Per di più se ne innamorò, non corrisposto, e infine le dedicò delle poesie.
Anche ai suoi lettori, Nanda apparve dotata di quell’entusiasmo genuino, proprio di alcuni giornalisti e scrittori, così indispensabile al cuore.
Fu un personaggio dalle mille sfaccettature, che un giorno, ne sono certa, ispirerà un film. La sua caparbietà le provocò più di qualche cruccio, ma continuò sempre a credere nei giovani di tutti i tempi, nella capacità che avevano di accogliere le nuove istanze.

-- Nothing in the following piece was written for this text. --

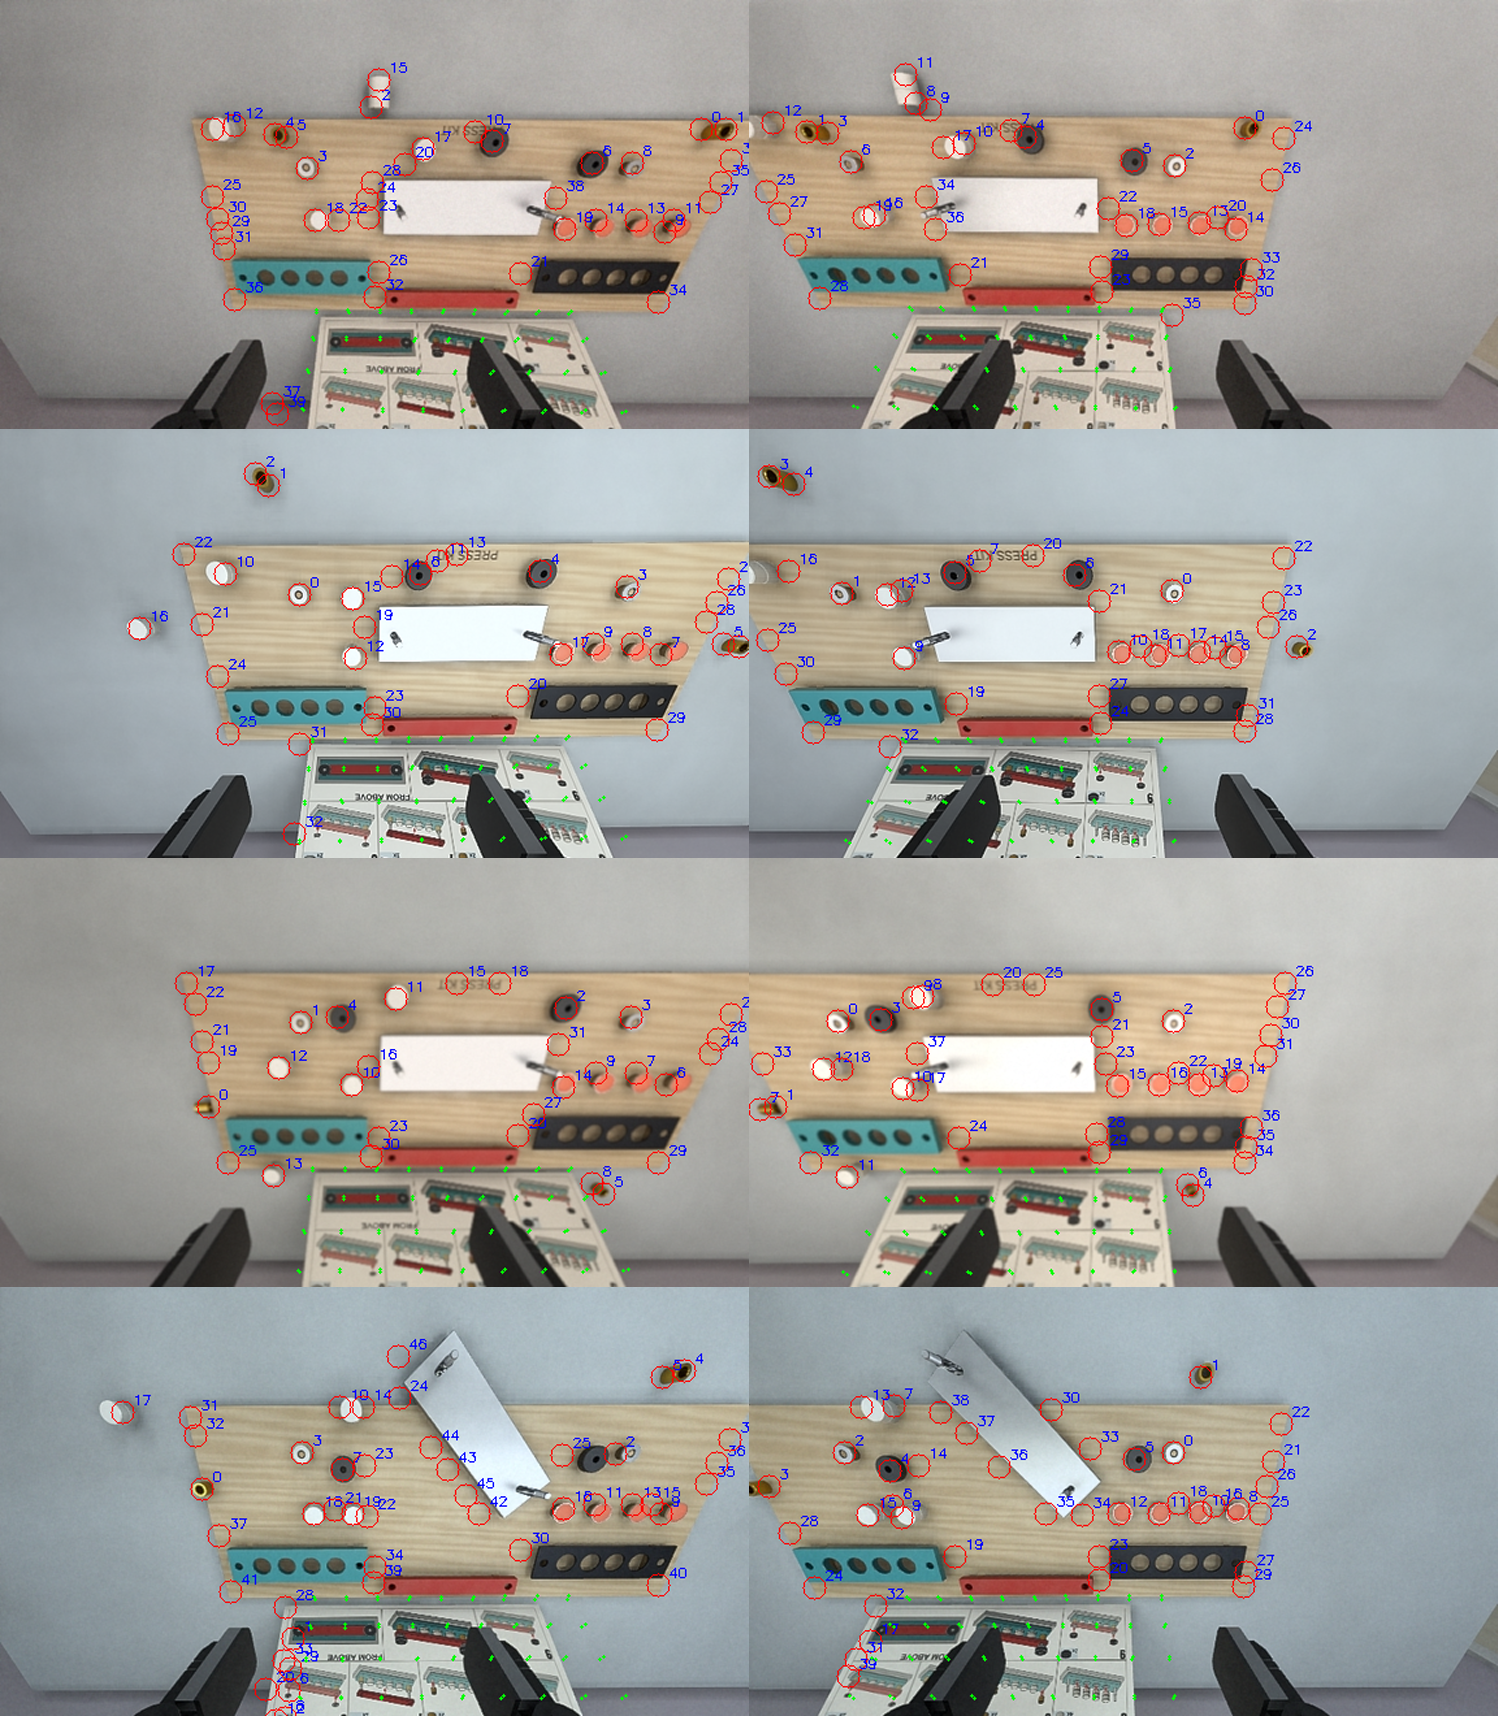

Di questa donna straordinaria, della sua vita, avrei sempre voluto scriverne.
Quando, lo scorso dicembre, ho avuto la fortuna di conoscere Gianni Milano (poeta e pedagogista italiano, classe 1938) mi è sembrato un segno del destino. Poter attingere ai ricordi di un protagonista di quegli anni, collaboratore della Pivano, partecipe della contestazione, l’ho giudicata un’occasione imperdibile.
Nel prossimo appuntamento di Polvere di Stelle, Milano ci aiuterà a ricostruire il caleidoscopio con i pezzi originali mancanti. Vi aspettiamo.
Fulminata sulla via della recitazione a 9 anni, volevo fare la filmmaker a 14 e sognavo la trasposizione cinematografica dei miei romanzi a 17. Solo a 18 anni ho iniziato a flirtare col cinema d'autore ed a scrivere per La Gazzetta di Casalpalocco e per il Messaggero, sotto lo sguardo attento del mio indimenticato maestro, il giornalista Fabrizio Schneider. Alla fine degli anni 90, durante gli studi di Filosofia prima e di Psicologia poi, ho dato vita ad un progetto di ricettività ecologica: un rifugio d'autore, dove gli artisti potessero concentrare la loro vena creativa, premiato dalla Comunità Europea. Attualmente sono autrice della rubrica "Polvere di stelle" sul magazine art a part of cult(ure) e collaboro con altre testate giornalistiche; la mia passione è sempre la sceneggiatura, con due progetti nel cassetto, che spero di poter realizzare a breve.
Grazie, bellissimo articolo! I fiori ci sono ancora, sono solo un po’ più rari! ciao ✌️
Avete sottolineato l’essenza. Grazie di cuore.
Sono commosso di queste parole vissute nel tempo con Fernanda da Ginsberg a Keruac a molti altri momenti di manifeste esaltazioni culturali , letture happening Ed experienze psicadeliche. The Beat goes on.
Sono contenta che ti sia piaciuto. Non perderti la seconda parte di #PeaceReport, con l’intervista a Gianni Milano.
Molto bello il tuo articolo. E tanti fiori a venire!!!